XML 15 R10.htm IDEA: XBRL DOCUMENT v2.4.0.8
NOTE PAYABLE - RELATED PARTY AND RELATED PARTY ADVANCES
9 Months Ended
Sep. 30, 2013
NOTE PAYABLE - RELATED PARTY AND RELATED PARTY ADVANCES [Abstract]  
NOTE PAYABLE - RELATED PARTY AND RELATED PARTY ADVANCES

NOTE 3 - NOTE PAYABLE - RELATED PARTY AND RELATED PARTY ADVANCES:

 

The Company has received a total of approximately $960,000 from Broadband Capital Management LLC ("BCM"), a FINRA registered broker-dealer, $120,000 of which has been refinanced as described below. The remainder, approximately $840,000, is a non-interest bearing advance and is due on the date on which the Company consummates its initial business transaction. Michael Rapp, the Company's President and Chairman, and Philip Wagenheim, the Company's Secretary and director, and Jason Eiswerth, the Company's director all serve as management of BCM. BCM was the lead underwriter of the Offering. All advances under the agreement with BCM are made directly to the Company's vendors on behalf of the Company and do not flow through the Company's cash accounts.

 

On May 27, 2011, as amended on July 27, 2011, the Company entered into a loan payable agreement for approximately $120,000 with BCM, which consolidated all of the Company's accrued interest-related party, related party advances and note payable-related party outstanding as of such date into one instrument as well as provided additional advances to the Company.

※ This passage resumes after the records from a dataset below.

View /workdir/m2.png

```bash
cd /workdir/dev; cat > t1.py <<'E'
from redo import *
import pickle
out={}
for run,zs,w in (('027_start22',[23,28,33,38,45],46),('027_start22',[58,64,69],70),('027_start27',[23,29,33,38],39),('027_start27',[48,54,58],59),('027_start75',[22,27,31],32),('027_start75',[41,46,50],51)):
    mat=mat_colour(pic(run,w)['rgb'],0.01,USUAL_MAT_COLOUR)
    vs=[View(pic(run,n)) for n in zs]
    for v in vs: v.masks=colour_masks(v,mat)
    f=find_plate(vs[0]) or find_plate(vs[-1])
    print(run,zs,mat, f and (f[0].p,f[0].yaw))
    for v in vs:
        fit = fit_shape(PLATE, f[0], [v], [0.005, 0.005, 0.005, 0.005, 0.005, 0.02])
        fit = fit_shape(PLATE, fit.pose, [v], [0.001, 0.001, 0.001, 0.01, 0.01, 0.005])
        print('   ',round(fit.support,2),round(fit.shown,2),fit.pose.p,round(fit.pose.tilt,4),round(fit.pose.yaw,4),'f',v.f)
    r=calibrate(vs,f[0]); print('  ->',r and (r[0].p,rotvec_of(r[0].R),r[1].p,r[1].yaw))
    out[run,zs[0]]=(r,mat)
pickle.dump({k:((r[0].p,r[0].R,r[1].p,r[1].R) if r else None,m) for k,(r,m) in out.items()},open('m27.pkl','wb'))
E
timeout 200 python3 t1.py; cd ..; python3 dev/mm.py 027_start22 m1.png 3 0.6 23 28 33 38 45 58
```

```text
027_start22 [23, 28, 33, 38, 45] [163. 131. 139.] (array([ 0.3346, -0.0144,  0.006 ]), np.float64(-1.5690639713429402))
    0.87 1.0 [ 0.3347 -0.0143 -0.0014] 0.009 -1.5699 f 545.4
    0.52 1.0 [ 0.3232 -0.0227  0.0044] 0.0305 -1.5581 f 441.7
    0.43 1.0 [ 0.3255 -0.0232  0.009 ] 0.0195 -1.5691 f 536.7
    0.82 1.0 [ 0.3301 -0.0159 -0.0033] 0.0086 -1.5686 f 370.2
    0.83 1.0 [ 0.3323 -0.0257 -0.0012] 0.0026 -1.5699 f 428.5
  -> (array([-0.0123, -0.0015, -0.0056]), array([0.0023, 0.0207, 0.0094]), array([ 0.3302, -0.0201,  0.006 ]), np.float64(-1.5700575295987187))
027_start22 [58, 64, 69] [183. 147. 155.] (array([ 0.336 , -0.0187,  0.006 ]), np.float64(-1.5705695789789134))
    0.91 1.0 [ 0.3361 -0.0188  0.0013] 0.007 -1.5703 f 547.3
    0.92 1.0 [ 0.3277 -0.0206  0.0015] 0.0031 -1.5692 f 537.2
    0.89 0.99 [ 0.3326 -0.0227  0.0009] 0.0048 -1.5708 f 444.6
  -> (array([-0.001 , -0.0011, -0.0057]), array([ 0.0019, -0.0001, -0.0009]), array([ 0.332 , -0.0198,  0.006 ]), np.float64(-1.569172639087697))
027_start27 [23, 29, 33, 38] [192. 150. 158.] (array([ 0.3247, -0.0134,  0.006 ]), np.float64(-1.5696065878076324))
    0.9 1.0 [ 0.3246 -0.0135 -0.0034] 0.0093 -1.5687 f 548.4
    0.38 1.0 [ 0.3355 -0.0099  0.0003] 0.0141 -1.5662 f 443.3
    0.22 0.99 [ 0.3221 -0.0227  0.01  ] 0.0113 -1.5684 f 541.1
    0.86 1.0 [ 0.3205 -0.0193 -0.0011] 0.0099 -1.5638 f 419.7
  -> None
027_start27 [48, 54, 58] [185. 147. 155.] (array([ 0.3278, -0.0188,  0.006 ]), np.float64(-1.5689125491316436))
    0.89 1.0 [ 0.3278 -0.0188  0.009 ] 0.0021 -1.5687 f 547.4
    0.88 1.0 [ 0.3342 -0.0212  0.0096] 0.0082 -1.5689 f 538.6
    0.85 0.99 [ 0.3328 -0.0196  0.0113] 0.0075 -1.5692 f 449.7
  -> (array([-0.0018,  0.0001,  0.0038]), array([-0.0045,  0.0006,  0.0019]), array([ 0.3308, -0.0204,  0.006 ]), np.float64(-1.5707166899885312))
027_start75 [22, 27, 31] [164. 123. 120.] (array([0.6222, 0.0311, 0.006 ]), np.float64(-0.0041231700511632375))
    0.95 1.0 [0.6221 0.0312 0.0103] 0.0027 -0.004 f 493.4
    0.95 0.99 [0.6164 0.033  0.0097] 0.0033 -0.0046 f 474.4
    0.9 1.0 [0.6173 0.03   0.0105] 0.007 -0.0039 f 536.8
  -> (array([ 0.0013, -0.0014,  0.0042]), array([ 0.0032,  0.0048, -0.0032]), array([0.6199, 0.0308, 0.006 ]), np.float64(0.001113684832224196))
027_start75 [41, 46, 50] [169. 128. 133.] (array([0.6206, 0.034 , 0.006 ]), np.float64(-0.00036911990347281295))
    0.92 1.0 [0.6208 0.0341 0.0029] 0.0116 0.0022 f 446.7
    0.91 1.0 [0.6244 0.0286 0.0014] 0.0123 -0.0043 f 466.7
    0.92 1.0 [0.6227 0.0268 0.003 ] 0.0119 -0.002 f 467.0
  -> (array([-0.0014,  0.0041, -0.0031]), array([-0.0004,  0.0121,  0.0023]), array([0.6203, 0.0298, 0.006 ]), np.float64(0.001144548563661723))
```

Included in such consolidation was approximately $26,000 received during the year ended December 31, 2010 and approximately $15,000 advanced to third parties by BCM during the three months ended September 30, 2011. Such amounts had been due on demand and had an imputed interest rate of 8.25% per annum. The loan as consolidated is now payable upon the consummation of the Company's initial business transaction, bears no interest and contains a waiver of any and all rights to the Trust Account. Following the closing of the Offering and prior to the consummation of the initial business transaction, BCM has agreed to loan the Company funds from time to time of up to $800,000, including the amounts above, under an Expense Advancement Agreement. At September 30, 2013 total loans and advances from this affiliate exceed this commitment - see also Note 1.

 

For the three and nine months ended September 30, 2013 and September 30, 2012, respectively, and the period from inception (January 24, 2006) to September 30, 2013, interest expense from related party advances was approximately $0, $0, $0 and $0 and $11,000, respectively.

 

During the period from inception (January 24, 2006) to December 31, 2009, the Company entered into the following related party note agreements, all of which were consolidated into a single loan payable agreement on May 27, 2011 as described above:

 

  - On March 9, 2007, the Company entered into a loan agreement with BCM pursuant to which the Company agreed to repay $12,500 on or before the earlier of (i) December 31, 2012 or (ii) the date that the Company (or a wholly owned subsidiary of the Company) consummates a merger or similar transaction with an operating business. BCM had previously advanced the $12,500 on behalf of the Company. Prior to being refinanced, interest accrued on the outstanding principal balance of this loan on the basis of a 360-day year daily from January 24, 2006, the effective date of the loan, until it was paid in full at the rate of four percent (4%) per annum.

 

  - On April 15, 2008, Messrs. Rapp and Wagenheim and Clifford Chapman, a former director of the Company, loaned the Company $5,000, $3,000 and $2,000, respectively. The Company issued promissory notes (each, a "April 15 Note" and together, the "April 15 Notes") to  Messrs. Rapp, Wagenheim and Chapman. Prior to each April 15 Note being refinanced or repaid, as the case may be, each April 15 Note accrued interest at an annual rate of 8.25%, and such principal and all accrued interest was due and payable on or before the earlier of (i) the fifth anniversary of the date of such April 15 Note or (ii) the date on which the Company would have consummated its initial business transaction with a private company in a reverse merger or reverse takeover transaction or other transaction after which the Company would have ceased to be a shell company.

 

  - On March 16, 2009, the Company entered into a loan agreement with BCM pursuant to which the Company agreed to repay $14,500 on or before the earlier of (i) March 16, 2014 or (ii) the date that the Company (or a wholly owned subsidiary of the Company) consummates a merger or similar transaction with an operating business. Prior to being refinanced, interest accrued on the outstanding principal balance of this loan at an annual rate of 8.25%.

 

  - On August 12, 2009, the Company entered into a loan agreement with BCM pursuant to which the Company agreed to repay $12,000 on or before the earlier of (i) August 12, 2013 or (ii) the date that the Company (or a wholly owned subsidiary of the Company) consummates a merger or similar transaction with an operating business. Prior to being refinanced, interest accrued on the outstanding principal balance of this loan at an annual rate of 8.25%.

 

On March 31, 2011, the Company repaid a total of $2,000 of principal and $484 of accrued interest to Mr. Chapman for full satisfaction of his April 15 Note from advances made directly by BCM.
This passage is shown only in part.